Ragonk – A Dog’s Tale of Survival

Ragonk Sitting Pretty
Ragonk – December 12, 2014

Ragonk (Rah-Gone-Kuh) teaches me many lessons in life. He has taught them to me from the moment he walked into my life one December night. I have been blessed by having this Boy-O come into my life and he gives me joy. The first lesson I learned from Ragonk is how to survive a bad situation until a better one arrives.

Back in December, 2014, Ragonk wandered into my garage with no tags and looking very scared and skittish. My roommate and I were having a Ragonk Party (radio blooper by one of the station employees when he was trying to say, “Rolando McClain” on the radio station we like to listen to called The Ticket).

The animal shelter was closed until Tuesday and I looked at the dog and said, “I need to come up with a name to call you over the weekend until the shelter opens.” One of my friends popped up and said, “Well, isn’t it obvious, his name should be Ragonk!” I called him that and he answered and has been Ragonk ever since.

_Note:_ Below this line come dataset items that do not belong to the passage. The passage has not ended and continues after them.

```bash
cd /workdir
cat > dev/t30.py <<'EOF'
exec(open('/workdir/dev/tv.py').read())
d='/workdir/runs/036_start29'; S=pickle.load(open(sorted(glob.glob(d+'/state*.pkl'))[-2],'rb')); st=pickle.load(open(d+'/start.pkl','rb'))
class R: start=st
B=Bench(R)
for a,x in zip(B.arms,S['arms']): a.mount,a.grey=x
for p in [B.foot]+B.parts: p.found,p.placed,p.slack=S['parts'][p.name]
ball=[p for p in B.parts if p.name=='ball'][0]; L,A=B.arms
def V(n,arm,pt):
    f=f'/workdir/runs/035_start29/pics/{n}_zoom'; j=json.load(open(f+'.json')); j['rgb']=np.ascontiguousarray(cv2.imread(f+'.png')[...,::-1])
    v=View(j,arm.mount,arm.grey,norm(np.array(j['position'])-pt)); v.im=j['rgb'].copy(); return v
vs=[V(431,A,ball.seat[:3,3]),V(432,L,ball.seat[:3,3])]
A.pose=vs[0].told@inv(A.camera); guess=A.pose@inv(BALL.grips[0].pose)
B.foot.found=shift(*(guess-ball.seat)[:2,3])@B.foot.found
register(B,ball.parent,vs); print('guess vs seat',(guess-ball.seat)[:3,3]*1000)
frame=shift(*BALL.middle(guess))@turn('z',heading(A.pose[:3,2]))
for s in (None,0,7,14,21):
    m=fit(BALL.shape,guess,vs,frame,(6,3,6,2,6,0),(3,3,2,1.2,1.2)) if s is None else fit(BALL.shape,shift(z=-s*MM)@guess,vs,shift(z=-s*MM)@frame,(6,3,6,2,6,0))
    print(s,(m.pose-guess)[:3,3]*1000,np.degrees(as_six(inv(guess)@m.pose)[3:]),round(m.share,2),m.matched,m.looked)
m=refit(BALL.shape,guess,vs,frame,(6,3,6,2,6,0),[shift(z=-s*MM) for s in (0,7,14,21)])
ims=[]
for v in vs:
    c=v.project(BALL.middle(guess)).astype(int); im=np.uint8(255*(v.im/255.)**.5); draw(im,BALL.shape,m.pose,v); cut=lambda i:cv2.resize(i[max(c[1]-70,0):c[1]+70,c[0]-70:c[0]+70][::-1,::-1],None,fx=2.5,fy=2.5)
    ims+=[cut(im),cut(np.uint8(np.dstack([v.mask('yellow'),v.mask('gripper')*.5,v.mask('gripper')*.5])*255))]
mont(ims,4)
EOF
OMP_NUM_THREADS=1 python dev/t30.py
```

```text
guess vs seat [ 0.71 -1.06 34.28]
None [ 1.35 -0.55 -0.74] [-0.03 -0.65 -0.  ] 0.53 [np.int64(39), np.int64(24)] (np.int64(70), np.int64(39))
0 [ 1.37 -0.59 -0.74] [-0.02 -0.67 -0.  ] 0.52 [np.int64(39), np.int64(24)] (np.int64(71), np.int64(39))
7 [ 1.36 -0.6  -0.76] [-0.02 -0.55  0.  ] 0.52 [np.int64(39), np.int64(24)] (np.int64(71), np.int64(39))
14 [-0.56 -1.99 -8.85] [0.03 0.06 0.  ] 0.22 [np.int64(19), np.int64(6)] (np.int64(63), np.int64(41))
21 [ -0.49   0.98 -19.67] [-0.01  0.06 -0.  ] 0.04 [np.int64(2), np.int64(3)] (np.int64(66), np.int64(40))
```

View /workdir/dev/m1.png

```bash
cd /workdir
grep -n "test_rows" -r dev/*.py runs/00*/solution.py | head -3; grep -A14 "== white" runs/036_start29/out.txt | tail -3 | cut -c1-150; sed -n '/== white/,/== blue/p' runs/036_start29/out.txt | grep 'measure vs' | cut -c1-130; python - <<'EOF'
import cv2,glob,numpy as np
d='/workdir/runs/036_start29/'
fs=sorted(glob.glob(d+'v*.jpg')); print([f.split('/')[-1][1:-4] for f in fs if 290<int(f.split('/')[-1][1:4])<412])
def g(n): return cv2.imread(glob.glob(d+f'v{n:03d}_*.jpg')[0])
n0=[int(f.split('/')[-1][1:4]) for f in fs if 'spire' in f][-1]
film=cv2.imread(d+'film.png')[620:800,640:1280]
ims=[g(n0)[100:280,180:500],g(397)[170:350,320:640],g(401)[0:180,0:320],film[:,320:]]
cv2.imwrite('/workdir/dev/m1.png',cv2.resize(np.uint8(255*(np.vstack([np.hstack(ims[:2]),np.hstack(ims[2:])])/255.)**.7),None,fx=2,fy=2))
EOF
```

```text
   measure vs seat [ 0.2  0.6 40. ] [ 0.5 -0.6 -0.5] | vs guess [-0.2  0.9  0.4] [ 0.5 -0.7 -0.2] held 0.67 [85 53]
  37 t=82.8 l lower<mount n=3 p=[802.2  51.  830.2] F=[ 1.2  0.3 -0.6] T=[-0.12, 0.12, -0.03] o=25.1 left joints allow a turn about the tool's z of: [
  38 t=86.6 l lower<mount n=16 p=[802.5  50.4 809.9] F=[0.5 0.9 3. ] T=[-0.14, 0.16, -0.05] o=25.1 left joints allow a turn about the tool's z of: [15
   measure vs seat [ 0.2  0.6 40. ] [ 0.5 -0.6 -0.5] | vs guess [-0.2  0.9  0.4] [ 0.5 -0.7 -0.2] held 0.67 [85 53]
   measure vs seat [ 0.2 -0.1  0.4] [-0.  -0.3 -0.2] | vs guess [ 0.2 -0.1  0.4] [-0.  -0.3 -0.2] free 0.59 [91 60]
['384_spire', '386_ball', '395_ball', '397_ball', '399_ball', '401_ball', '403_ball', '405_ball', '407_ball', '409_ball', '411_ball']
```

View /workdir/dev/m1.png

I noticed as soon as Ragonk walked in the door that he showed signs of an abused dog. He was your typical abused dog that dropped his head and body bracing for a hit when someone walked up to him. He was scared to death of the sound of bacon cooking on the stove. He ran away anytime he saw a towel in someone’s hand and hid, shaking like a leaf once he was coaxed to come out of his hiding place. He walked tentatively around for fear of being yelled at or hit. His fear was more noticeable with men than women, but he was scared all the same of any person he saw.

Ragonk & Baden
Ragonk with Baden’s Ashes & Picture in the Background

It broke my heart. My dog, Baden, was old and grumpy but never knew what fear was and he welcomed Ragonk like he did all other animals, with a sniff and tail wag. Ragonk had a blast playing with Bodie, my roommate’s dog, and had a funny reverence for Baden. Whenever Baden would try and play with Ragonk, Ragonk would wag his tail until Baden did his first move then Ragonk ran away. If Baden was laying down, Ragonk would wag his tail and go sniff him but run as soon as Baden twitched.

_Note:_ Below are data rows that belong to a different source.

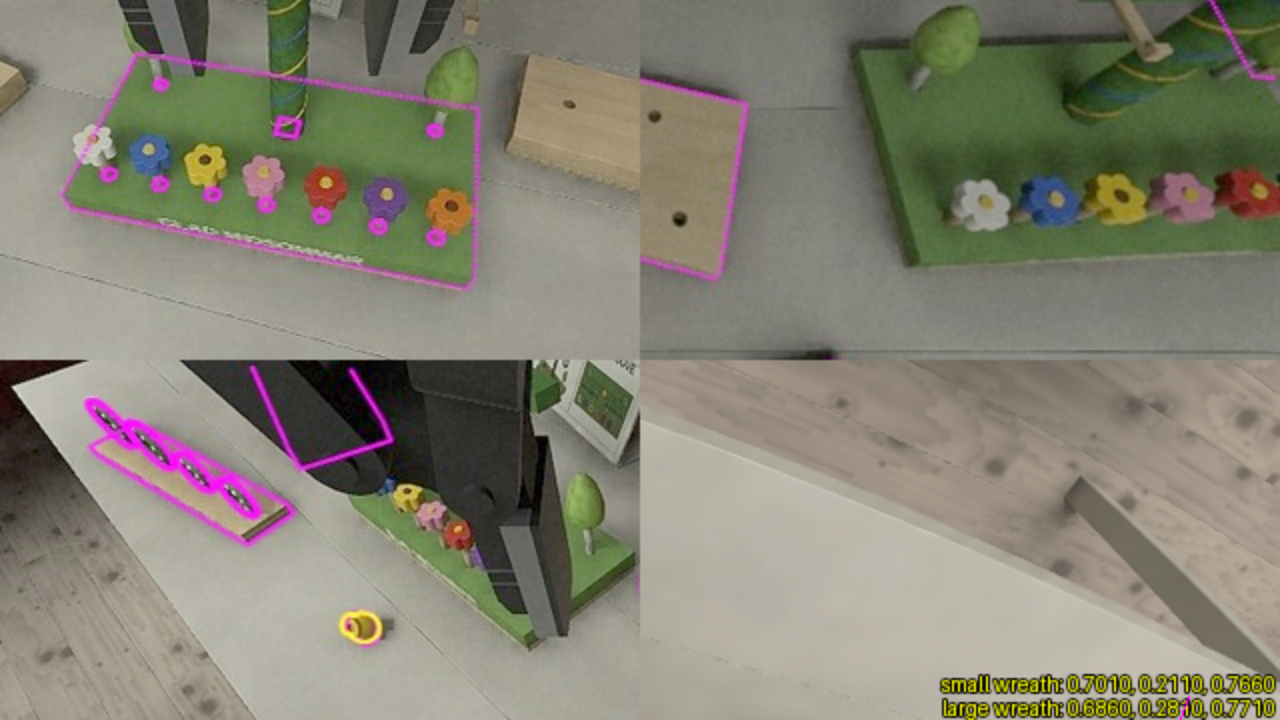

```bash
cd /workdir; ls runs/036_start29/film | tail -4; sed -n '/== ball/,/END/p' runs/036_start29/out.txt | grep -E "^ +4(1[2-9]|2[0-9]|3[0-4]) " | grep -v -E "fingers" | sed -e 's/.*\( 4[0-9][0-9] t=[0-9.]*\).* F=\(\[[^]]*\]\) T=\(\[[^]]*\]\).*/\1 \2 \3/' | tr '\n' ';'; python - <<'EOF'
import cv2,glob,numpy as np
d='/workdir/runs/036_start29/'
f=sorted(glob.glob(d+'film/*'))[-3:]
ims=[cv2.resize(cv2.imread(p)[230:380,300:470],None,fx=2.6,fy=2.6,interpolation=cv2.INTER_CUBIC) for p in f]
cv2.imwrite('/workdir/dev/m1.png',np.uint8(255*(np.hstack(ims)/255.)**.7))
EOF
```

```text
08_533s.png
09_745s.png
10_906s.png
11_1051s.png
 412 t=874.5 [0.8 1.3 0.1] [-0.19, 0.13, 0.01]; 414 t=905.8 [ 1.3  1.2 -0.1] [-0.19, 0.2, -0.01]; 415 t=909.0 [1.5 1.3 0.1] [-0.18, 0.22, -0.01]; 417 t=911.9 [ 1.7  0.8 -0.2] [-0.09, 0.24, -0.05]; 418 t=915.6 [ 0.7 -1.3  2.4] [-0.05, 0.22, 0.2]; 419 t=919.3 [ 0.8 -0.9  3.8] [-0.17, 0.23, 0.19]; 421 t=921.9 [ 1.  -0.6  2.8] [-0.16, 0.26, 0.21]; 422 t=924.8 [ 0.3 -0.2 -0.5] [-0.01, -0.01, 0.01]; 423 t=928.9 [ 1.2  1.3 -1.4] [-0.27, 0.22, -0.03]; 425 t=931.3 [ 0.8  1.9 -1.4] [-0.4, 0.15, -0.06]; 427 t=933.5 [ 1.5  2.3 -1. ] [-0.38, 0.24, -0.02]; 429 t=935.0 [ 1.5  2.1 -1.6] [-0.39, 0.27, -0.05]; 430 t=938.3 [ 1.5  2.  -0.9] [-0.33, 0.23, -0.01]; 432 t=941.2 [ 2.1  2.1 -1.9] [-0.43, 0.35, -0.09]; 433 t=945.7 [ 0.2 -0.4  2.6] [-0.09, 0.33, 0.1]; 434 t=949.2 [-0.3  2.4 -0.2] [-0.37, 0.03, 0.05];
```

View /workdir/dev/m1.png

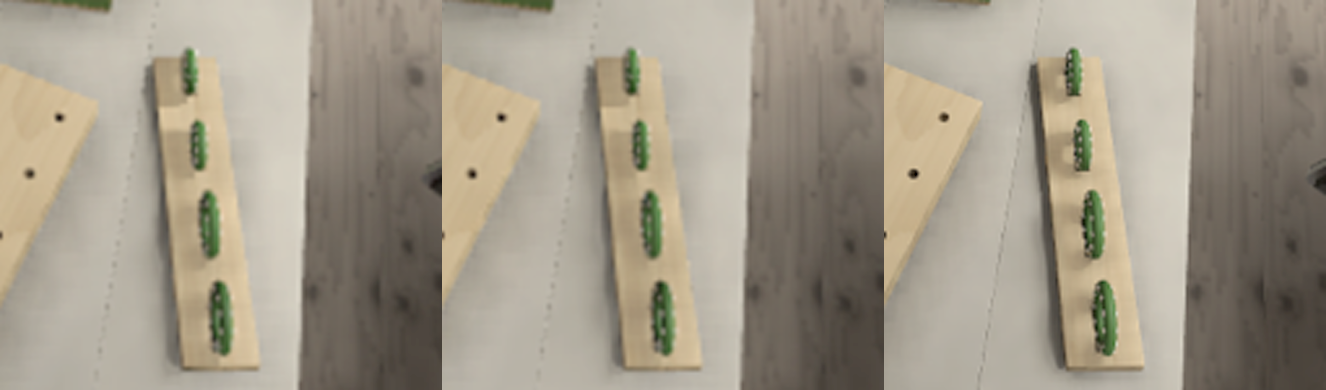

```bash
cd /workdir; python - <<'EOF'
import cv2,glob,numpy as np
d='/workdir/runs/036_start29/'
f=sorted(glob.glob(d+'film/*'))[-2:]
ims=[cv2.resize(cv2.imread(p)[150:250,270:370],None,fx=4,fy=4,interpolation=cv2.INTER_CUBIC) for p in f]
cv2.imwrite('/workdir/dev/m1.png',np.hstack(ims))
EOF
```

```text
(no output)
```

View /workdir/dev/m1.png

As the weekend wore on, I noticed that Ragonk’s fear was starting to ebb and he was beginning to trust me and my roommate. He stayed by my side or would follow my roommate around wagging his tail. Yes, Ragonk was settling in.

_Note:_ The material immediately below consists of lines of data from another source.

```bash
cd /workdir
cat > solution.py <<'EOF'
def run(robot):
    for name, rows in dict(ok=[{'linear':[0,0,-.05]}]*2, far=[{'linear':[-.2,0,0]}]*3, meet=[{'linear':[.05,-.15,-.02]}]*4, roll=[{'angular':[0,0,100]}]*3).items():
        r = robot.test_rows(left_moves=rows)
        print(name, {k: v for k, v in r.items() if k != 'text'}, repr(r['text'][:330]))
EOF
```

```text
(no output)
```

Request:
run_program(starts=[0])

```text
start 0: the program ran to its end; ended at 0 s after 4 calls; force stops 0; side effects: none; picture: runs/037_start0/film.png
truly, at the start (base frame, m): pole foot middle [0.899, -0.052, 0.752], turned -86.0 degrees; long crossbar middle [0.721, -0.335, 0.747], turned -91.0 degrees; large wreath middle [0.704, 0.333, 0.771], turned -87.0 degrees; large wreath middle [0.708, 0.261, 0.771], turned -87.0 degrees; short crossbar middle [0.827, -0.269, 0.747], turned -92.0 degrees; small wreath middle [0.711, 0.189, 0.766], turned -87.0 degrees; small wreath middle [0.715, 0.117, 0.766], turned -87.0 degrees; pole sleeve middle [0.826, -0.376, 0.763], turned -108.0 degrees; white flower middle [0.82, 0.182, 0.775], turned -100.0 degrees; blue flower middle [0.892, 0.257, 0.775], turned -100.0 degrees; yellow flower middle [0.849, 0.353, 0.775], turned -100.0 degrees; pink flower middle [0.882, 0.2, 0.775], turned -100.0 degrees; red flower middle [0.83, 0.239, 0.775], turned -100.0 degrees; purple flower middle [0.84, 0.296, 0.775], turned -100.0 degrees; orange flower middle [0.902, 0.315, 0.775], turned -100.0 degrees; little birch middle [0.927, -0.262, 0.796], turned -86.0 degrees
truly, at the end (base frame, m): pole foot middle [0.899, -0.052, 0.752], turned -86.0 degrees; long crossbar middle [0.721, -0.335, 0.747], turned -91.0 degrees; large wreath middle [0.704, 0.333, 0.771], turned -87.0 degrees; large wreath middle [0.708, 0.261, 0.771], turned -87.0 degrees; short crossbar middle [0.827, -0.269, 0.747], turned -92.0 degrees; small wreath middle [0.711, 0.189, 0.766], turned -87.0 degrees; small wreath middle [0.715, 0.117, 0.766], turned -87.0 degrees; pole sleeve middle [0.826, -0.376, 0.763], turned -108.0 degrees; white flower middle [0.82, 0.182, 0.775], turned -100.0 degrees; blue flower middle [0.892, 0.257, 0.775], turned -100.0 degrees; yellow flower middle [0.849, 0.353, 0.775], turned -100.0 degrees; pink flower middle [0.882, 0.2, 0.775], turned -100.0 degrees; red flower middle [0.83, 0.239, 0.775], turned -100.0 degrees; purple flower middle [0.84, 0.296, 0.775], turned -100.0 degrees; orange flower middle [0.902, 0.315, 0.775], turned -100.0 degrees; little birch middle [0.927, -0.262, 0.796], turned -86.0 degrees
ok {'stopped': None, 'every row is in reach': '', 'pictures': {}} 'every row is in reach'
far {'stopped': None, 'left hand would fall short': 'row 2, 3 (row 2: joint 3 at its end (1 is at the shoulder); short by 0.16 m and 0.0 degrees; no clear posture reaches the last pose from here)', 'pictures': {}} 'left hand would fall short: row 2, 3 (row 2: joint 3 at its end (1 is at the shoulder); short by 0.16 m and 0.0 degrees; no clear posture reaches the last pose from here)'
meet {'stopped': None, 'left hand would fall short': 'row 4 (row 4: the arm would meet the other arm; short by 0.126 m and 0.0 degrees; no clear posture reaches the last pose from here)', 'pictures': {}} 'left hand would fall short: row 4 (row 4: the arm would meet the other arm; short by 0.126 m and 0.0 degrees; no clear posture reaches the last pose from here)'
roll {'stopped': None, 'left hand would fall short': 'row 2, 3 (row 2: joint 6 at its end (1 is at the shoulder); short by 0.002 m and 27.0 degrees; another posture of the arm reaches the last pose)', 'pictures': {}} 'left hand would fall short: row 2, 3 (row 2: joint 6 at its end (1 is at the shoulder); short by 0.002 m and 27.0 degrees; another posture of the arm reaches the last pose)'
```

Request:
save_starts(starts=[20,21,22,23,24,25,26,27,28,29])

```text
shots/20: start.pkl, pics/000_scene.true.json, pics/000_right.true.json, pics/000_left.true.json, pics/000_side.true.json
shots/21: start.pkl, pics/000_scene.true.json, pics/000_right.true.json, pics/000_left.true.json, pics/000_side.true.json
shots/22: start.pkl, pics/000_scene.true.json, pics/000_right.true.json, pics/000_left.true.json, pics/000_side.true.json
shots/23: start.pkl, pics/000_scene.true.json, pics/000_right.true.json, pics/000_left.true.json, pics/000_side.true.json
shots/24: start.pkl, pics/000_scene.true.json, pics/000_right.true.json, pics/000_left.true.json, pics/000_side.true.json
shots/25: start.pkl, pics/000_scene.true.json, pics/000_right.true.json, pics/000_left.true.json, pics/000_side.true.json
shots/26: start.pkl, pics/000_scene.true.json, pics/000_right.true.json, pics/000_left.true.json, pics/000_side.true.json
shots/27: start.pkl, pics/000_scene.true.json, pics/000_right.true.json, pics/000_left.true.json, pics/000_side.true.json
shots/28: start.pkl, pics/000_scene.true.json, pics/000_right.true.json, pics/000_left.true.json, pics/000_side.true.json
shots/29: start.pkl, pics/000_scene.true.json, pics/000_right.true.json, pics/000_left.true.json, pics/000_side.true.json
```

Tuesday rolled around and I took him to the animal shelter where he immediately freaked out scratching my neck up and trying to get out of my arms. This alarmed me because I was not used to this behavior from him.

When I walked into the animal shelter they said they knew who he was because he was a “known escape artist” to them. They chipped him and so were able to tell me his name is “Steve” (STEVE!) and placed a call to the owner and inform him that the dog was found. The shelter offered to keep Ragonk, but based on his response, I declined and said I would keep him with me.

Happy Boy
Ragonk – March 20, 2017

A couple of days go by and I have not heard anything so I called to follow up. The animal shelter said the guy did not call them back, so I gave them permission to give him my phone number thinking when he got home the shelter was already closed and that was why they did not receive a call back.

The weekend rolls around and still no contact from the owner or the animal shelter. On the following Tuesday, I called back to the animal shelter and they were shocked that the guy had not called me back. I gave them permission to give him my address because I worked from home so he could stop by any time.

On Friday, I called the shelter back and they said they still had not received a call and offered to give me the guy’s address so I can show up with the dog on his doorstep. This guy lived two blocks from my house!  I told the shelter no because if I showed up the guy would take Ragonk and he obviously did not want him back based on his lack of contact.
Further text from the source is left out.